Politics

Road to interview of Fayose

Wow!”  he exclaimed, his voice now weak in apparent fatigue. “This must be the most comprehensive and difficult interview I have ever granted.”
Mr Peter Ayodele Fayose, the feisty governor of Ekiti State, was perhaps right.
Time was now 1:30am inside the inner sanctum of the Governor Office after what could be described as a no-holds-barred conversation with The Interview team, stretching from late Monday night to early hours of Tuesday.
In the adjoining lounge, a battery of close aides hung around, looking thoroughly knackered after another gruelling day.
Outside the sprawling bungalow, a phalanx of floodlights cast a serene glow on the kaleidoscope of administrative buildings and guest chalets after a midnight rain shower. The trees still dripped water. The surrounding hills were covered by a coat of mist.
Indeed, The Interview had to endure a long wait before the session commenced.
Arriving at the state capital Ado Ekiti on a Sunday afternoon following the confirmation of the appointment 48 hours earlier, the team, however, had to wait much longer due to pressing state matters that had supervened. The third anniversary of the governor’s June 21, 2014 electoral victory was just few days away. So, the Government House had become a beehive of commemorative activities.
There was a pre-scheduled inspection of some ongoing projects. The governor requested we joined his convoy as he drove round Ado-Ekiti. It turned out a mini carnival of sorts as residents hailed ‘Oshoko’ all the way.
It was not until 11pm the following day that the governor was finally ready to take our questions.
A political gladiator who has undoubtedly become a thorn in the flesh of the ruling All Progressives Congress in general and President Muhammadu Buhari in particular, the Ekiti chief executive demonstrated he could hold his own under fire as well. The barrage of hard questions thrown at him would have, at some point, left the average guy stammering for answers. Some challenged his personal integrity and alleged role in the murders of some political actors in Ekiti during his first coming.

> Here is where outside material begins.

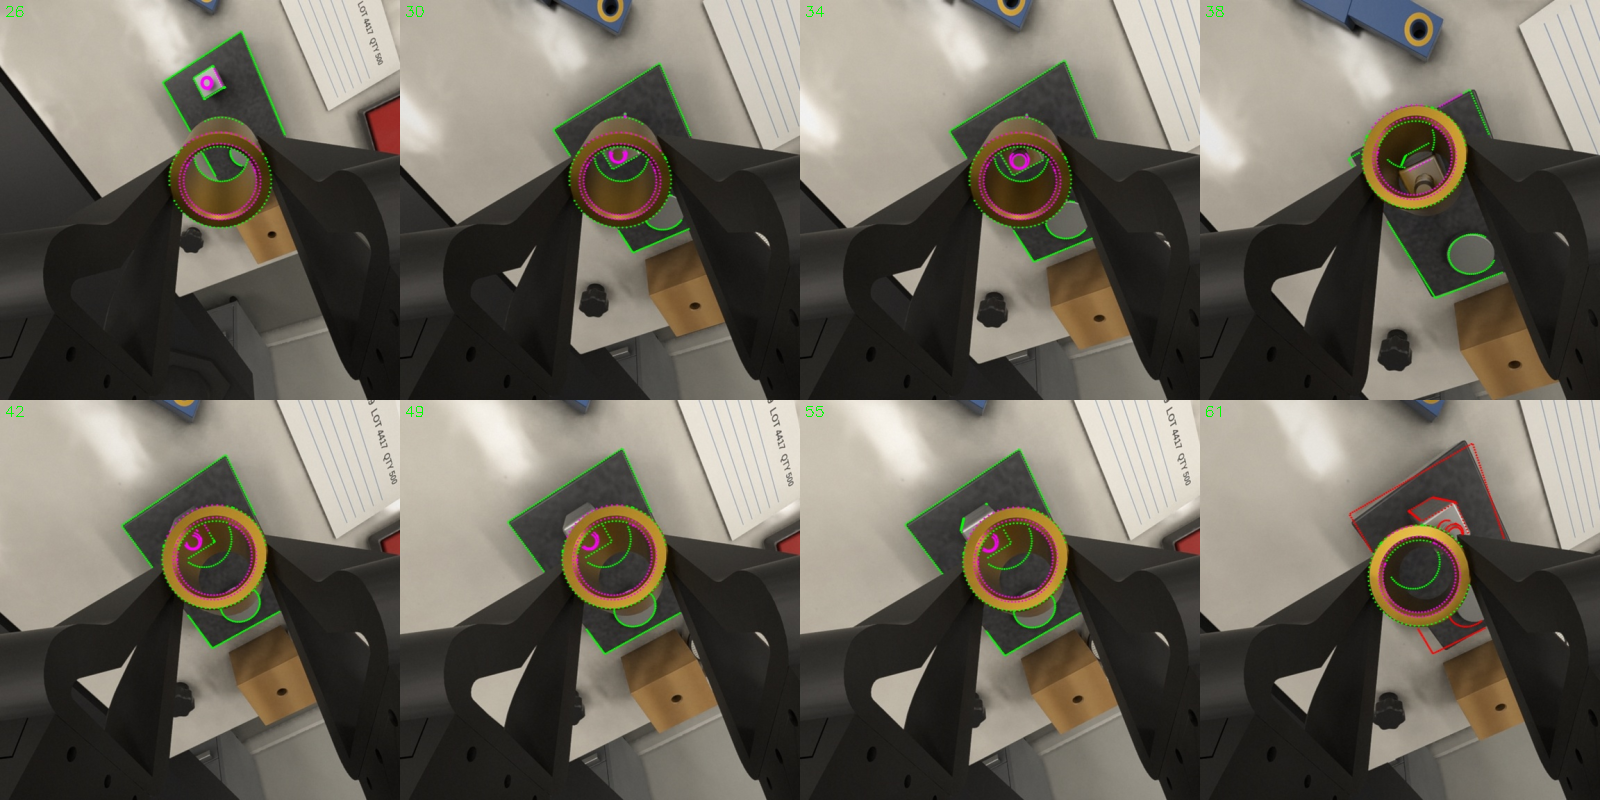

But ‘Oshoko’ took all in his stride. Having just declared interest in President Buhari’s job, we wanted to know if that had been the motivation behind his unrelenting acidic attacks on the Katsina-born General in the last two years.
As the chairman of the forum of PDP governors, Fayose also had to answer questions on the future of his party which has been bedeviled by crises and factionalism since it lost the presidency in 2015.
Predictably, the conversation did not leave out the many controversies that defined his first coming as Ekiti governor between 2003 and 2006 and the murky tales around his ‘impeachment’ in October 2006.
In a deeply emotional tone, Fayose recalled: “I was a victim of high conspiracy by people, the elite, who felt I was an outsider and so cannot continue as Governor. But my biggest shock was the way and manner the then president, Baba Obasanjo, betrayed me despite all the loyalty I had shown to him. He used and dumped me the moment I needed him most.”
It perhaps explains why Governor Fayose was unsparing of Obasanjo during the conversation as he detonated a cluster of ‘atomic bombs’. He declassified what transpired behind the scenes in the PDP Presidential Selection Committee which he headed in 2006. He revealed what could be regarded as Obasanjo’s best kept political secrets between 2004 and 2007; from the now infamous Third Term Agenda to the alleged manipulation of the PDP selection committee to choose the then ailing Umar Yar’Adua as the ruling party’s presidential candidate. He confirmed what was already widely speculated in the wider polity: that Yar’Adua never wanted to run at the outset due to his poor health.
“After the Third Term collapsed in June 2006, whereas the majority in our committee wanted Markafi to be the presidential candidate of PDP, I was secretly working for Dr Peter Odili of Rivers State. But Baba said Markafi would be uncontrollable for him. He said Odili would end up in prison instead of presidency. He said he preferred to have Yar’Adua even though he knew very well that Yar’Adua was terminally ill.”
Also, Fayose sensationally revealed how Obasanjo was openly humiliated during a secret trip to Libya to lobby the then influential Libyan strongman, Mouma Gadaffi, to endorse the extension of Obasanjo’s reign as chairman of African Union.
He recalled: “At some point, Obasanjo had to kneel down with one leg, begging Gadaffi, calling him the messiah of Africa, just to have Gadaffi’s support in his aspiration to have a third term as AU chairman. I had never seen Obasanjo so humbled before in my life.”
It is Fayose at his explosive best, uncensored.